Last night, in a short ceremony at the Chancellor’s Dinner, Professor Raymond F Schinazi became the first Bath alumnus to join the Chancellor’s Roll of Honour.
Funder of the Schinazi International Exchange Programme (SIEP), Professor Schinazi’s gift of $550,000 is the largest single gift from an individual the University has ever received. It is enabling two researchers each from Bath and Emory University, Atlanta, to study at the other’s organisation.
Although a professional virologist, Raymond Schinazi originally trained in Chemistry at the University of Bath where he gained two degrees in the 1970s before receiving a third honorary degree in 2006.
Professor Schinazi is currently the Frances Winship Walters Professor of Pediatrics & Chemistry and Director of the Laboratory of Biochemical Pharmacology. He is also Senior Research Career Scientist and Director of the Virology/Drug Discovery Core for Emory’s Centre for AIDS Research.
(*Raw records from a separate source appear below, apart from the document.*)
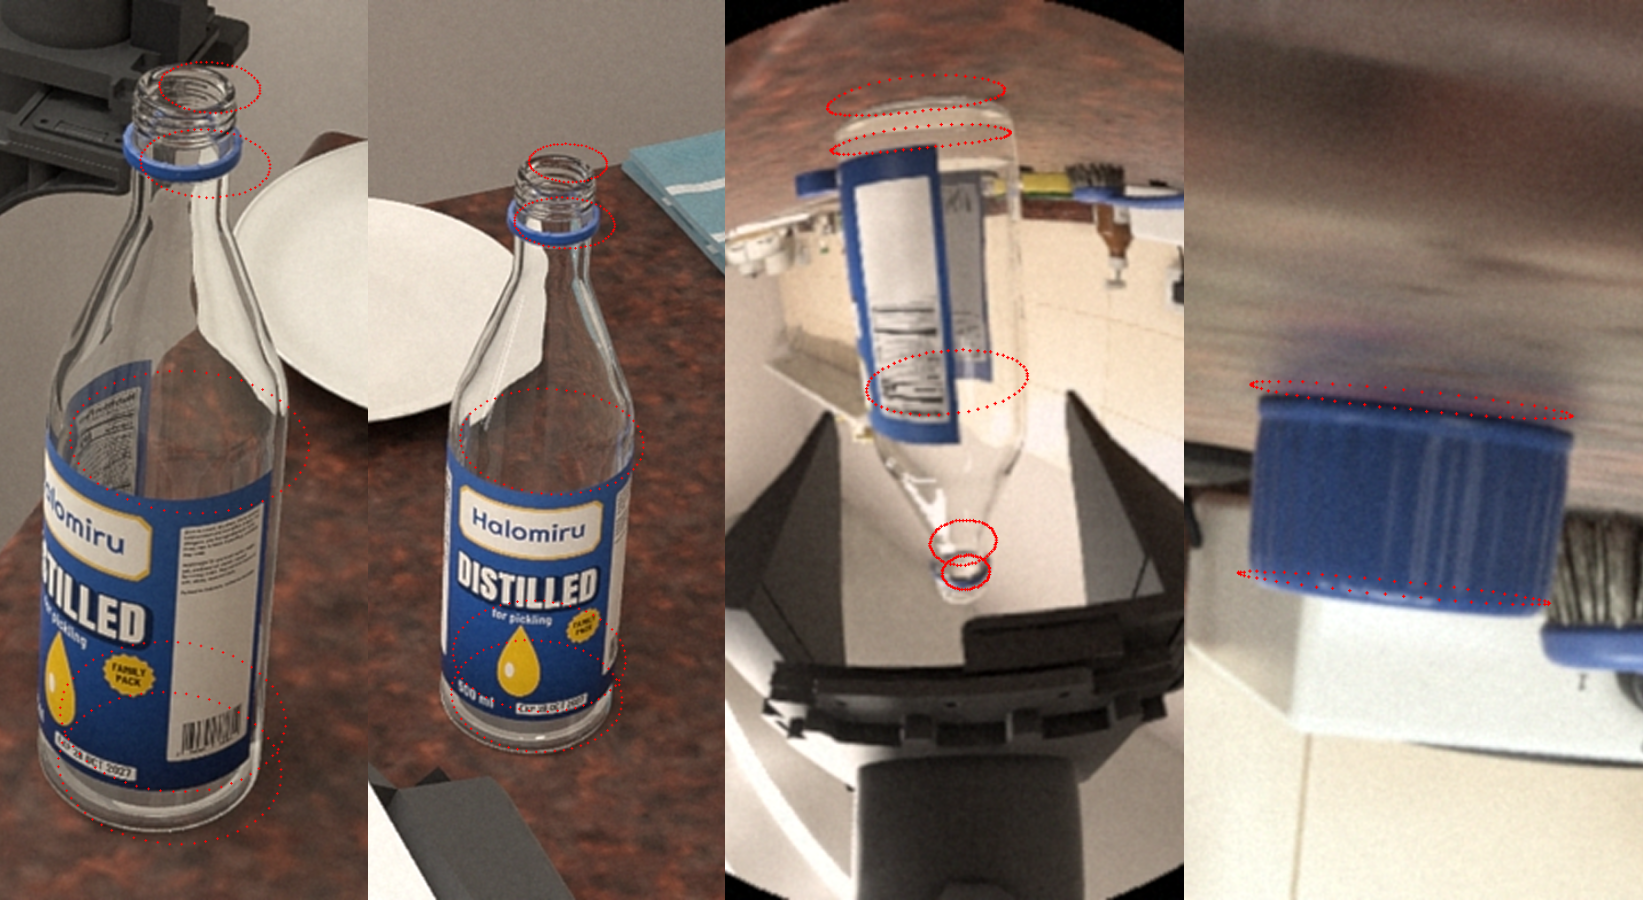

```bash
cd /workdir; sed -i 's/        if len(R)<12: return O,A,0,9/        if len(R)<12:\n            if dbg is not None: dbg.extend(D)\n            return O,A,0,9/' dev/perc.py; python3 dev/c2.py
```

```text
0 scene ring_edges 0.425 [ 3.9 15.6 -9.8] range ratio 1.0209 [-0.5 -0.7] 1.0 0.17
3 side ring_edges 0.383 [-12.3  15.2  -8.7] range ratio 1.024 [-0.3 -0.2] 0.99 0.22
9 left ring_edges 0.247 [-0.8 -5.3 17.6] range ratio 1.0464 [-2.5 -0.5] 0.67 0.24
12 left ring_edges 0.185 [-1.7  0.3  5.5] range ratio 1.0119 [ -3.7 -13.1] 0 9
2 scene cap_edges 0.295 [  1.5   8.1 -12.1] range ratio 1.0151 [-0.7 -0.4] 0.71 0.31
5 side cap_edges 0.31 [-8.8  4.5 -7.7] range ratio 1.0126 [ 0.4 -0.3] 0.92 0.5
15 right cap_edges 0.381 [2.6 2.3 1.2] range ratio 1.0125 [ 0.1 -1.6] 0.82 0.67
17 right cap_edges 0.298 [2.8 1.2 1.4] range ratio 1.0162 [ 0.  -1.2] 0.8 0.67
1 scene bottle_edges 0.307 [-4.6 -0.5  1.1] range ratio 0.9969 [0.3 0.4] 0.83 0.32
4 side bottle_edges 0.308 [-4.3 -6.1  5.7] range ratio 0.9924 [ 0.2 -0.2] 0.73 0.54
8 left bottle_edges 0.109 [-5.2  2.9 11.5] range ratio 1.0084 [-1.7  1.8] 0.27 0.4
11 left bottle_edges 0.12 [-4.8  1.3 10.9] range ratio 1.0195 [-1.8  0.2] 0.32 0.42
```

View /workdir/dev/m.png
He has been pivotal in the discovery and development of successful anti-HIV and anti-hepatitis drugs. His research, in collaboration with Dr Dennis C Liotta, led to the discovery of Lamivudine, the key anti-HIV drug used in the majority of AIDS cocktails today. Indeed, as many as 90% of all people treated for such infections have received a drug discovered all or in part by Professor Schinazi, a record probably not equalled by any other university scientist.
He is also an entrepreneur and has founded several successful start-up biotechnology companies.
The Chancellor, Lord Tugendhat, acknowledged that this award was made in recognition of Professor Schinazi’s “leadership, his passion for Bath and its academic research, and his generosity in supporting the University philanthropically”.